Same goes for exercise.

To stay healthy, and pain free in the long run, maybe it’s time to stop doing those high plyometric style classes that force you to ice your knees after wards (high cost of risk), and focus on a solid strength training program coupled with more focus on diet. (better long term investment).

2) Avoid Buying Status Objects or Living a Status Lifestyle 

The authors talk frequently about Underacumulators of Wealth (UAW’s) – people who have a low net worth compared to their income.

One of the easiest ways to earn the title UAW is to live a luxury lifestyle without paying yourself first, making sure all your ducks are in a row when it comes to saving, and taking care of securing your retirement.
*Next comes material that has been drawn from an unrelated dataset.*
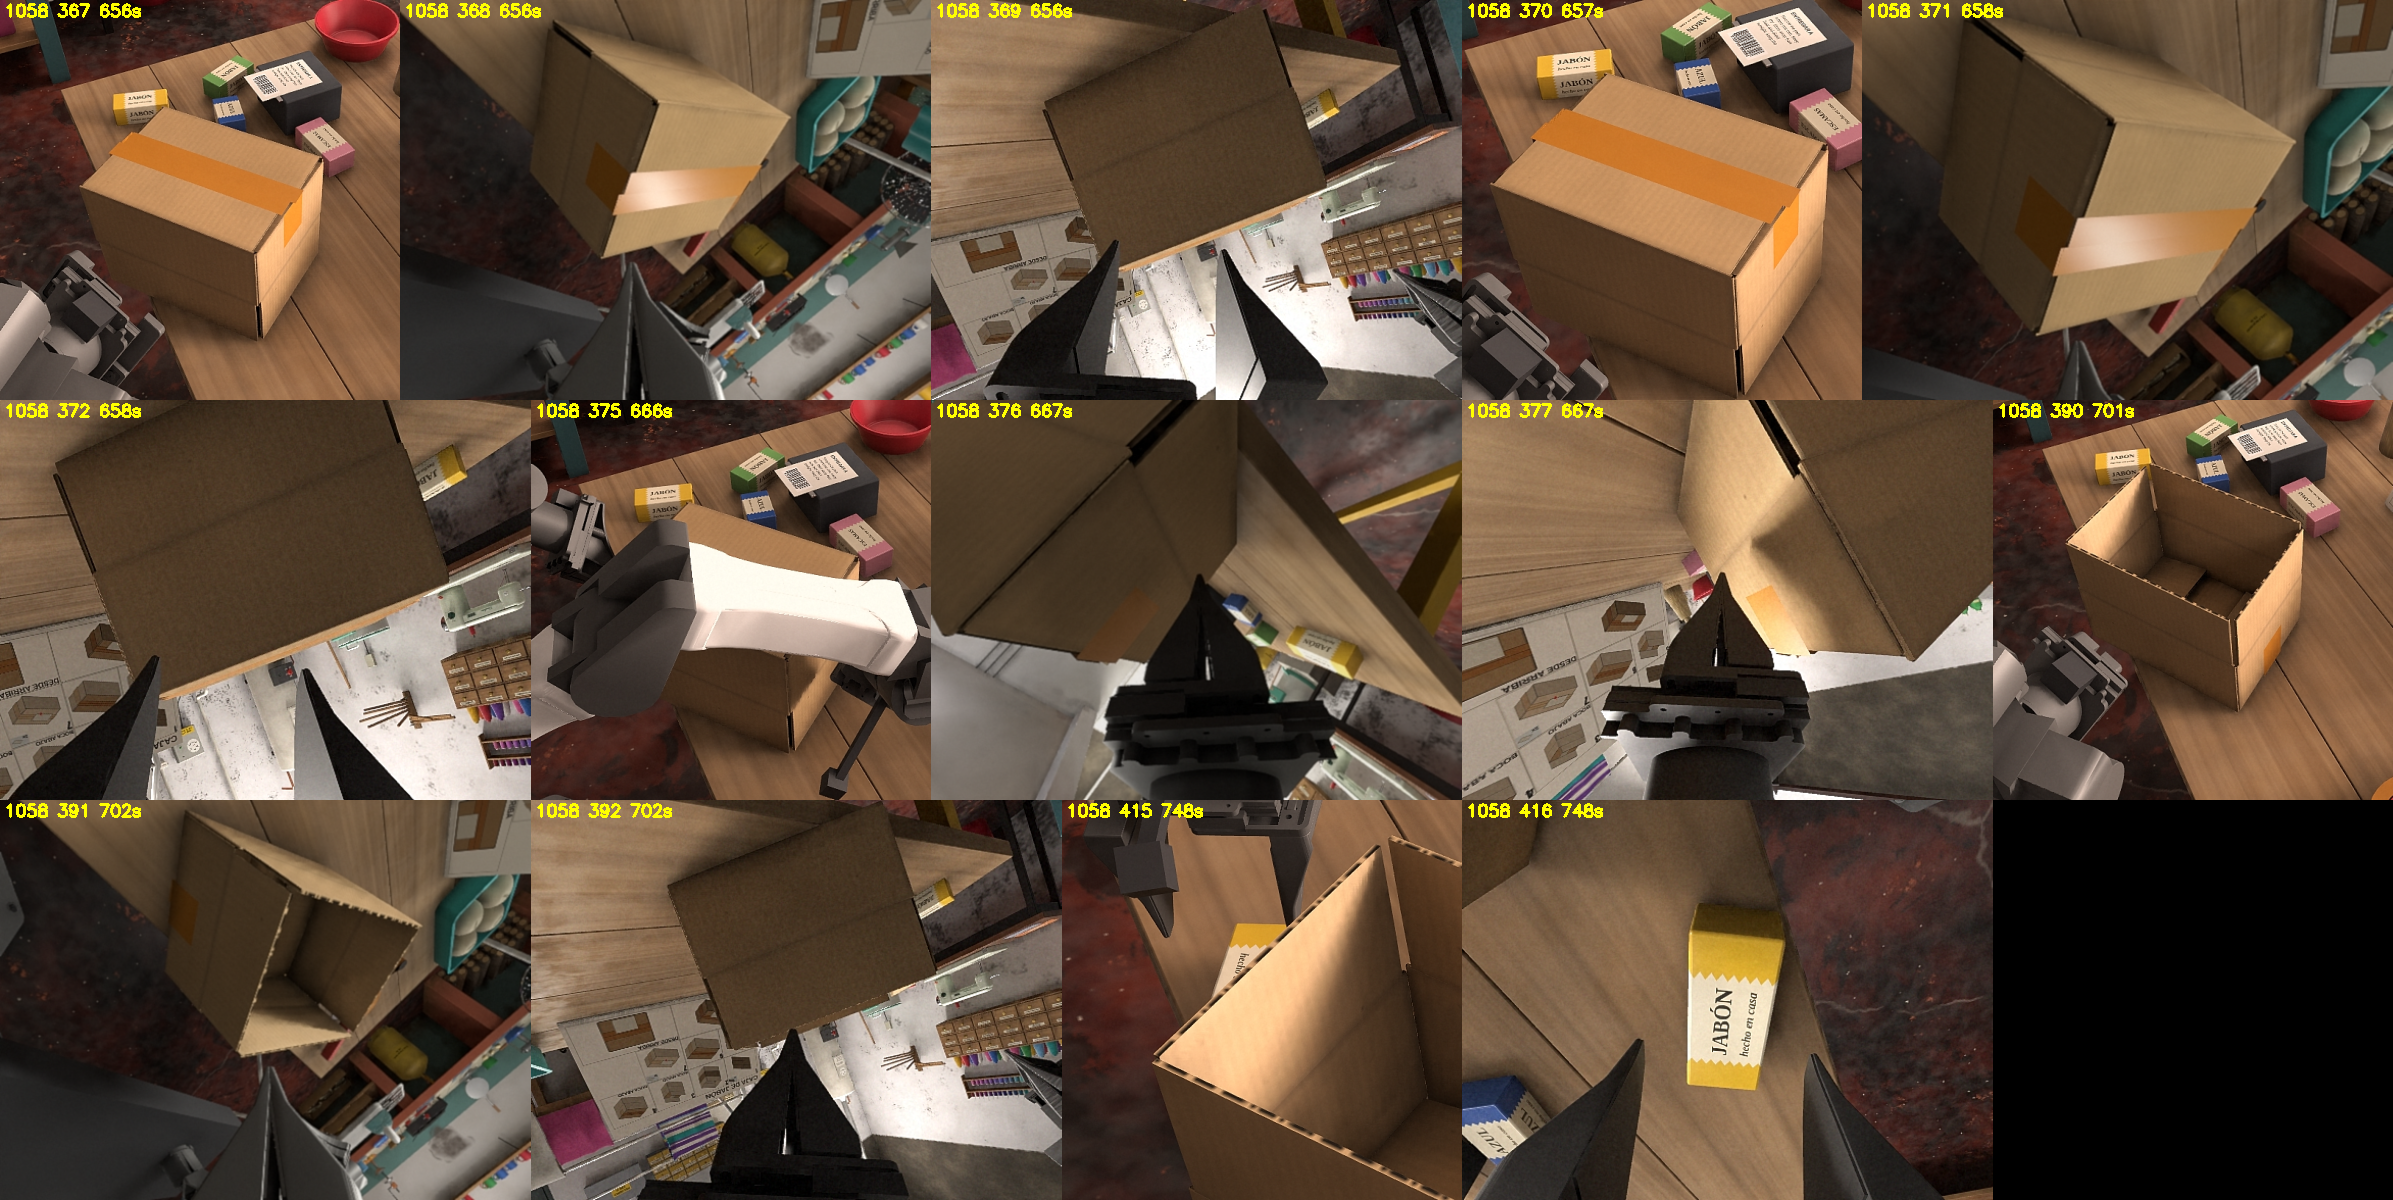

I would argue that if someone really likes their luxury vehicles, and is saving and investing to the max, and has no other debts – then sure buy that fancy watch.

This is analogous to the person who wants to buy that quick fix, diet pill, laser sculpt treatment, or latest supplement cleanse program – without even taking a look at their daily health habits, what they currently eat, or even trying to change any of that at all.

OR the person who wants that quick fix workout, and the body of their dreams in 21 days, when it took them 40 years to get their current body.

Just like buying the latest designer clothes can rack up crazy bills, spending your money and time on quick fixes and sketchy pills will rack up crazy bills against your time and efforts.

3) Be Willing to Take Risk if it is Worth the Reward

Prodigious Accumulators of Wealth (PAW’s) “net worth millionaires” – invest their money for good returns, and will consider riskier investments if they’re worth the reward. Many put money not only in the stock market, but invest in private businesses and venture capital. They do not gamble or speculate on long-odds stocks. 

Same thing goes for your health.

If you have to think twice about spending money on a gym membership, better quality food, working with a trainer, or working with your very own CHA, but barely bat an eye about throwing down for a new pair of designer shoes, or a night out of boozing and chowing down on junk food – you may need to change your investment strategies.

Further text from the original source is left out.